Last March, engineers from Pratt & Whitney Rocketdyne (PWR) gathered in the control room of a high-temperature tunnel at NASA's Langley Research Center in Virginia. After a countdown, a jet of blue flame fueled by methane gas roared down the 12-foot length of the tunnel. A low rumble crept into the control room. It sounded like a rocket firing, which actually wasn't far from the truth.

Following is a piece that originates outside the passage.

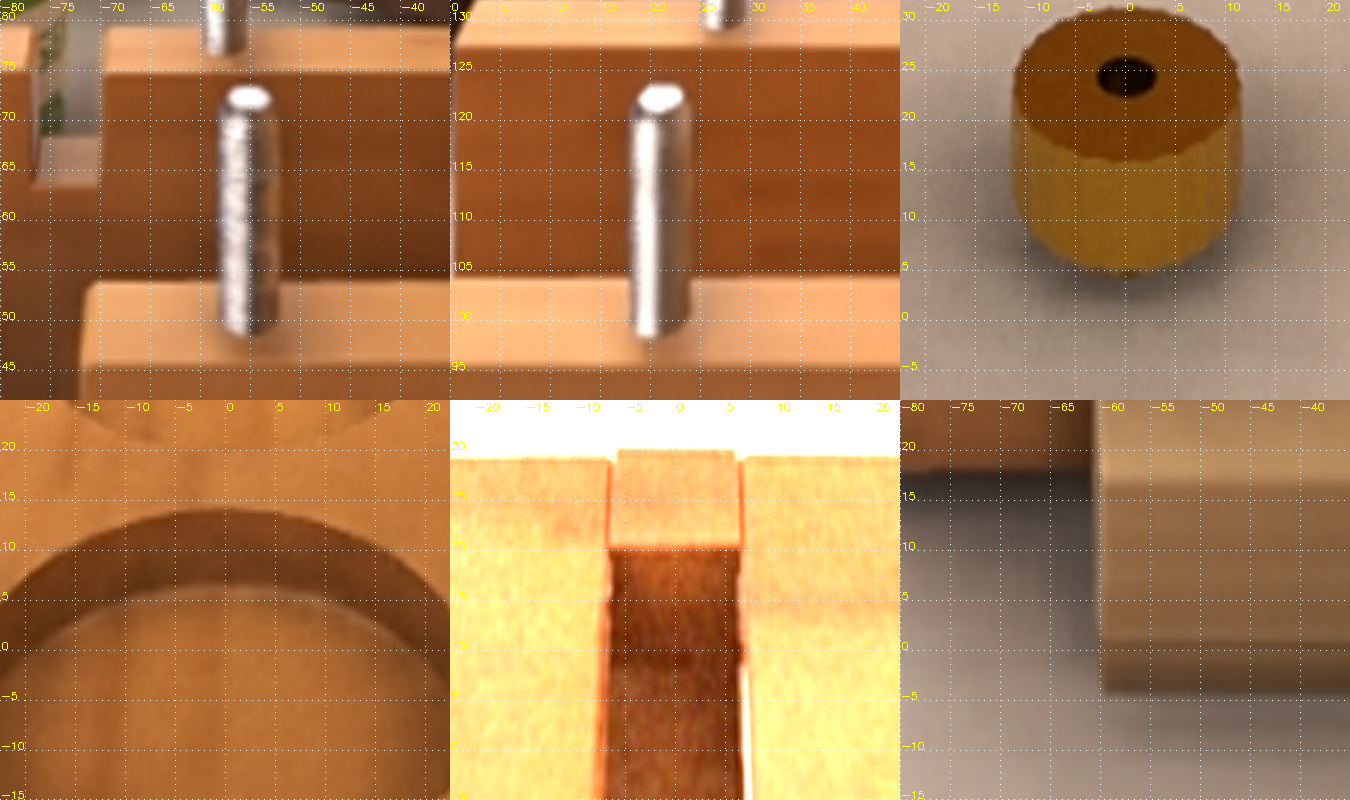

"Okay to inject," a test director announced when the flame had reached full force. An angular pedestal covered in bolted copper plates rose from the floor of the chamber, placing an experimental scramjet engine called the X-1 into the inferno. "AOA modulating," called the test director as the engine tilted slightly. "Model on centerline." Then, "We are in ignition." And with that, an exhaust flame even hotter than the 2,000°F-plus methane jet around it began to dance behind the activated engine, growing brighter as it ramped up to full thrust. After one minute, the engine shut down and descended through the floor.

The test was part of the X-51A Flight Test Program, a research project funded by the Air Force Research Laboratory and the Defense Advanced Research Projects Agency (Darpa), the Pentagon's research arm. The X-51A project is, in turn, one piece of a global effort—part collaboration, part race—to build jet-powered aircraft that fly as fast as rocket ships. And the technology that will make this breakthrough possible is the scramjet, an engine that inhales air at tremendous speeds, squeezes the air until it's thousands of degrees hot, and then mixes that air with fuel to generate massive thrust at higher speeds than any other jet-engine design.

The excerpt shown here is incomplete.